En Centrafrique, la misère fête le bonheur! Quel délire !
Distribution de Savon et Pagnes par le putschiste de Bangui Faustin Archange Touadera aux mamans pauvres du quartiers Boy-Rabe du quatrième arrondissement de Bangui.

 

Par la rédaction de Corbeau News Centrafrique, CNC.

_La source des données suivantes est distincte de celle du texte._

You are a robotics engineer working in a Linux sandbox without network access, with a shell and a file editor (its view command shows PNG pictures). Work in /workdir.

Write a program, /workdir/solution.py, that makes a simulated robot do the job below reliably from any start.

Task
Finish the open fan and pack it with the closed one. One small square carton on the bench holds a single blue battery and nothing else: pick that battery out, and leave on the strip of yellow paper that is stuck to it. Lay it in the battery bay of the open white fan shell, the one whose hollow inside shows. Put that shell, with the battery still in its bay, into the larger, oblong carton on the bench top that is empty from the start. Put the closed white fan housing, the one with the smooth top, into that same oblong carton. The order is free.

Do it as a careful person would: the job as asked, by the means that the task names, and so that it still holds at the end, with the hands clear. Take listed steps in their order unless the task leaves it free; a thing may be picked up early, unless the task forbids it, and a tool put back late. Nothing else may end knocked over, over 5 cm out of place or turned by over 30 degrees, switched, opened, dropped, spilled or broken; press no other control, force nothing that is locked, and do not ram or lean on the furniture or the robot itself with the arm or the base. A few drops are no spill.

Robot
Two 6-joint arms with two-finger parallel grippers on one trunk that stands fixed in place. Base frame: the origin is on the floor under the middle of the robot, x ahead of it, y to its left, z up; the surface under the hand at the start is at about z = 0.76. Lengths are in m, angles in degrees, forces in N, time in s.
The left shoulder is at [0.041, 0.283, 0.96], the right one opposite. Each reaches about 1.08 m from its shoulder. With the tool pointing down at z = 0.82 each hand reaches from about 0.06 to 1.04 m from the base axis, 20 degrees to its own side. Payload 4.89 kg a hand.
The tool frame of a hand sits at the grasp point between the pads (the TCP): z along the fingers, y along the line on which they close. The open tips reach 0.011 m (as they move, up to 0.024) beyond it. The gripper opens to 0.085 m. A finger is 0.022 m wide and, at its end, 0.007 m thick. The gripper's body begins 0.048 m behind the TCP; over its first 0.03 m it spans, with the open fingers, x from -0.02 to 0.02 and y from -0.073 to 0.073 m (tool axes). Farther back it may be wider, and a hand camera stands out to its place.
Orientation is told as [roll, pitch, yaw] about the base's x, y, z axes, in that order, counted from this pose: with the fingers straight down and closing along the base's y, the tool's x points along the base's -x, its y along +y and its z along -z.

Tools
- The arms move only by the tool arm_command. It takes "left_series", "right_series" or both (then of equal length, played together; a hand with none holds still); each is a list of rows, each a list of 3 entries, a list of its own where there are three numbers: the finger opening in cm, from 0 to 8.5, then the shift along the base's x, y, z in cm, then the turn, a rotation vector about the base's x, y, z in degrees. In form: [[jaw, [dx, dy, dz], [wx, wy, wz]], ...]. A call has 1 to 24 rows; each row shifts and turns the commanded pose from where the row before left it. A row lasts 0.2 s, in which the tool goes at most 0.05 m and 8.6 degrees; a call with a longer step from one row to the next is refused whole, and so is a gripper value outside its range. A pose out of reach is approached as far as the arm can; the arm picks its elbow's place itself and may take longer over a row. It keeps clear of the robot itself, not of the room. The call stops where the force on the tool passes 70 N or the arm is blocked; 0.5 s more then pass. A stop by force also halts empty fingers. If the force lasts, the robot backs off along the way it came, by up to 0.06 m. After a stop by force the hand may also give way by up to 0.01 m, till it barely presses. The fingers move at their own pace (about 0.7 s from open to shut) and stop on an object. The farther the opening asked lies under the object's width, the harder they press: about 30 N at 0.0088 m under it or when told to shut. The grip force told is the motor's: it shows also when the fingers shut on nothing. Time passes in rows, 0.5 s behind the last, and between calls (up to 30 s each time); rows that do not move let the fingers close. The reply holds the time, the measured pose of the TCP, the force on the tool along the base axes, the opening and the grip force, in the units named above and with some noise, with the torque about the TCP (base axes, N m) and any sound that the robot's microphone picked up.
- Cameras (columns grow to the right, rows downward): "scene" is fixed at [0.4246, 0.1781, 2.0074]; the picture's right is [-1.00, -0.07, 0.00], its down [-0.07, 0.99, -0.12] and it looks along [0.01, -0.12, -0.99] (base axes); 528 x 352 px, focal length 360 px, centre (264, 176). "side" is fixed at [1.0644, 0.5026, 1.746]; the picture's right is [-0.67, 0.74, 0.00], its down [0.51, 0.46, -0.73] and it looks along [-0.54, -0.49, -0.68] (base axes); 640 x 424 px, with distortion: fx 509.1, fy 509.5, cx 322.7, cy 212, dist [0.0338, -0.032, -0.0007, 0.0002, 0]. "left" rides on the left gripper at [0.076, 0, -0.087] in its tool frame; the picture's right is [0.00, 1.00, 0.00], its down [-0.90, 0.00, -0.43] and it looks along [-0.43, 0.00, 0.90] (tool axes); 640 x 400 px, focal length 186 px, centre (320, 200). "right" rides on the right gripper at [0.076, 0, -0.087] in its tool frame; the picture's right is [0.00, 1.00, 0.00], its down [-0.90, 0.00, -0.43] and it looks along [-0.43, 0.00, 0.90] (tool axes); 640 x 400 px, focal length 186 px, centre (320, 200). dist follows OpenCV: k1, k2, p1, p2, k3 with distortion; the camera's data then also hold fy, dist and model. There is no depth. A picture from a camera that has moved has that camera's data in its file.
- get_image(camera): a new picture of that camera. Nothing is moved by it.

 Le 20 mars, la République Centrafricaine célèbre officiellement le bonheur. Pourtant, la misère domine : emploi rare, éducation en crise, santé inexistante.

 

En effet, la Journée Internationale du Bonheur, fixée par l’ONU en 2012, résonne comme une initiative déconnectée des réalités en République Centrafricaine. Dans un pays de 6 millions d’habitants, seuls quelques milliers de fonctionnaires :  6 000 à 10 000 selon les estimations,  perçoivent des salaires, souvent dérisoires. Pour la majorité, le travail reste un mirage. Les jeunes, même diplômés, se retrouvent sans perspectives, condamnés à attendre des années pour une intégration improbable dans un système verrouillé par le népotisme. Seuls ceux proches du pouvoir accèdent à ces rares opportunités, laissant le reste de la population dans l’abandon.

 

Les infrastructures indispensables aggravent cette situation désespérée. Les routes, impraticables, paralysent les échanges. Les écoles, sous-équipées et désertées, privent les enfants d’un avenir. Les hôpitaux, dépourvus de matériel et de personnel, ne soignent plus. Face à cela, les déclarations du gouvernement sur l’éducation, la santé ou le développement social sonnent comme des formules creuses, dénuées d’actions. Les citoyens, eux, n’entendent que des mots, des engagements répétés qui ne changent rien à leur quotidien.

 

Par ailleurs, la crise s’intensifie avec des facteurs externes. Depuis le retour de Donald Trump à la présidence américaine, les coupes dans l’aide humanitaire mondiale – notamment les 40 % fournis par les États-Unis – frappent durement le pays. Les organisations non gouvernementales, déjà limitées, manquent désormais de fonds. Des programmes ferment, l’impact se fait sentir immédiatement : moins de nourriture, moins de soins, moins d’espoir. Dans ce contexte, évoquer le bonheur devient presque insultant pour une population qui ne connaît que la survie.

 

Les médias officiels, comme la Radio Centrafrique, relaient pourtant un récit différent. Sous la tutelle du ministère de la Communication, ils diffusent des témoignages arrangés et des bilans flatteurs, passant sous silence la gravité des faits. Cette couverture biaisée esquive les vérités gênantes : la faim, le chômage, l’effondrement généralisé. Pendant ce temps, les responsables insistent sur des réformes futures, sans jamais préciser comment ni avec quels moyens. Cette posture traduit un décalage abyssal entre le pouvoir et les réalités du terrain.

 

La Journée du bonheur, censée promouvoir le bien-être, expose ainsi une contradiction. En Centrafrique, le bonheur ne se mesure pas en progrès ou en projets, mais en absences : absence d’emploi, de soins, d’éducation, de perspectives. Les citoyens ne demandent pas des célébrations symboliques, mais des solutions tangibles. À ce jour, ils n’obtiennent ni l’un ni l’autre….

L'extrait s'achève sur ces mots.